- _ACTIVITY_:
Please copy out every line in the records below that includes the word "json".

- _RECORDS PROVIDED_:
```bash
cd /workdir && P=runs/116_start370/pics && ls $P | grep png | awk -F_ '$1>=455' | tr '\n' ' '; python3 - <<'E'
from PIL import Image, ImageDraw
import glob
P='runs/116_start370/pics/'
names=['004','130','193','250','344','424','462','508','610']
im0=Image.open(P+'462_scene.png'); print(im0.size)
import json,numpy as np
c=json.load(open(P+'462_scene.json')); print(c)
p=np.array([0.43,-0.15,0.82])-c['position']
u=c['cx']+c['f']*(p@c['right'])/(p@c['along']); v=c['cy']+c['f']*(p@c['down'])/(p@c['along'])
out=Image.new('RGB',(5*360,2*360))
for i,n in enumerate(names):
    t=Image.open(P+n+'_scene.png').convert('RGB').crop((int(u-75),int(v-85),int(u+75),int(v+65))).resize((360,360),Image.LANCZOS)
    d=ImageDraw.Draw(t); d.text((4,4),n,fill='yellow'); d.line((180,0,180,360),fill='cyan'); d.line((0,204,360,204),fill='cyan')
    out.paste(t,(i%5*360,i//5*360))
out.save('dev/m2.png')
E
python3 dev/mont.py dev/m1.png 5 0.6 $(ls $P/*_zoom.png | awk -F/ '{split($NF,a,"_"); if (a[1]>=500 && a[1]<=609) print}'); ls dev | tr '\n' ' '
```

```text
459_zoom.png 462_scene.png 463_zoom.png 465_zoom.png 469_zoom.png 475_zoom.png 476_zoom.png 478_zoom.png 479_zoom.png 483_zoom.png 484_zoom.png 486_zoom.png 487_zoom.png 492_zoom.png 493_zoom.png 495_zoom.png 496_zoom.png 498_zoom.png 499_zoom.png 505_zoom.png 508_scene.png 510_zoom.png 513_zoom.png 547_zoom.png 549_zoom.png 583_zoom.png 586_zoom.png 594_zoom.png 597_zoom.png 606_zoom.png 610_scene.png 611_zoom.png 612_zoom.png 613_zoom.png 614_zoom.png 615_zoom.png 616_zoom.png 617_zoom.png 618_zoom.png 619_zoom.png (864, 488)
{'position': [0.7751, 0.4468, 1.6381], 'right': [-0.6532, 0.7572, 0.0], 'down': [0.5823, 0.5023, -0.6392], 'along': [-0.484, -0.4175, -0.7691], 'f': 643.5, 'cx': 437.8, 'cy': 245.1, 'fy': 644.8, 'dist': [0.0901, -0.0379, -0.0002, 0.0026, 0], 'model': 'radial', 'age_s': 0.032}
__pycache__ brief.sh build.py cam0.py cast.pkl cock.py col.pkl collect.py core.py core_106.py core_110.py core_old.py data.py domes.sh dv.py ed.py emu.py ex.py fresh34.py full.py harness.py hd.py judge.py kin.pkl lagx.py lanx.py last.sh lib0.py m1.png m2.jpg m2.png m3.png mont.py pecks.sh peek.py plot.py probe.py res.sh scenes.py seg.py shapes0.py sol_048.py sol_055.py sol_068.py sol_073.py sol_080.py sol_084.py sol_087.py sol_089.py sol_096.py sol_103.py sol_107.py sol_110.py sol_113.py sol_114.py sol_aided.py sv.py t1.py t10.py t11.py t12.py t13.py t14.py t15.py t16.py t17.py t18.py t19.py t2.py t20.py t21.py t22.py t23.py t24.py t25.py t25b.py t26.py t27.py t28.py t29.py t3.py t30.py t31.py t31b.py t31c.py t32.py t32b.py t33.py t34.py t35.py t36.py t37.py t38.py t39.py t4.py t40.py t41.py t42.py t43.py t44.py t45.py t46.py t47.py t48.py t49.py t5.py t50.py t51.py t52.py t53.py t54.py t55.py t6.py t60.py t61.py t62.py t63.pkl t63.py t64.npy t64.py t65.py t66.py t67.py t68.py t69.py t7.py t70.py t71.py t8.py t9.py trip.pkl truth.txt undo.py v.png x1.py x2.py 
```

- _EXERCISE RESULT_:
import json,numpy as np
c=json.load(open(P+'462_scene.json')); print(c)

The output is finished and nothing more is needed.